Our Beloved Co-op

Our tiny co-op had its final meeting last week and I’m still a little weepy when I think about it. It was time to end. Several kids are headed to school. My kids are starting high school, which brings with it some specific challenges in terms of getting in academics. But this co-op has been in existence for an amazing nine years, which is a really long time for a small, family based co-op.

We ended with an overnight camping trip that the kids planned. The kids planning it was pretty essential. Since its inception, this has been a child-led co-op in various ways, becoming more and more child-led as they grew and matured.

I keep meaning to write a more detailed post about our co-op. I don’t think this is that post. But it’s been a really amazing ride over the years. When we started, the kids picked the topics and the parents taught the lessons. We rotated houses week by week. We made decisions based on consensus, a habit I picked up working in Quaker schools. They learned about things like dinosaurs and history. When they were really little, we used to operated the “Co-op Time Machine,” a pillow fort in the basement that traveled in time to visit the Big Bang, among other things.

At some point, we transitioned to asking the kids to plan the units and decide exactly what they wanted to do. They put on a play, made a movie, staged a fundraiser, wrote their own roleplaying game, and many other projects.

Over the years, there have been all kinds of co-op experiments. The kids played with “co-op money” one fall, playing an elaborate game of trading goods and services. The kid who sold muffins every morning was the winner, I think. There was a co-op yearbook several years, as well as a co-op newspaper created by BalletBoy that ran several editions for a couple of years. Kids came and went over the years, though a few families remained the same.
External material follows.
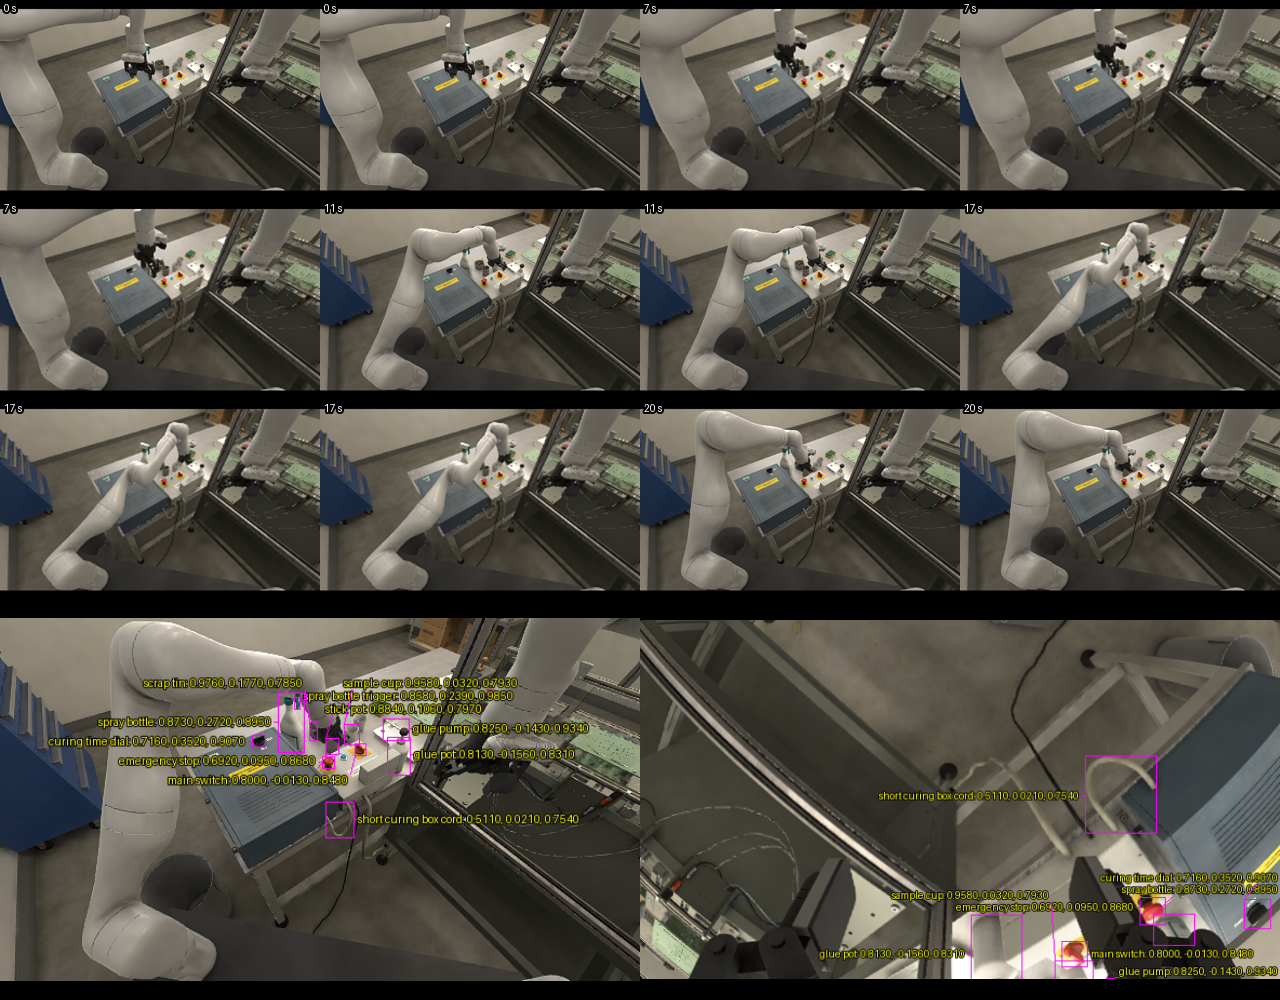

Co-op has been a hugely stable force in our lives for so many years that it’s staggering. Most schooled kids don’t get this type of stability in their peer group. I feel so lucky to have gotten this experience for them.

As we left the campsite for the final meeting, it was us and the other original family who had been there since the beginning. That’s it,  I realized. There’d be no more co-op. In the fall, the kids opted to do a STEM-centered day of classes once a week.

I feel like nowadays, if a co-op doesn’t have a slate of classes, a rented space, and an official nonprofit designation it’s not a co-op at all. However, this little, free endeavor has been perfect for us. It took the parents sharing a powerful vision for the kids. It wasn’t without its rocky moments and the kids are hardly perfect to each other. Many of the projects fizzled into nothing much. However, this is what homeschooling can, especially for the K-8 years. Cheap and child-driven. Filled with play and friendships.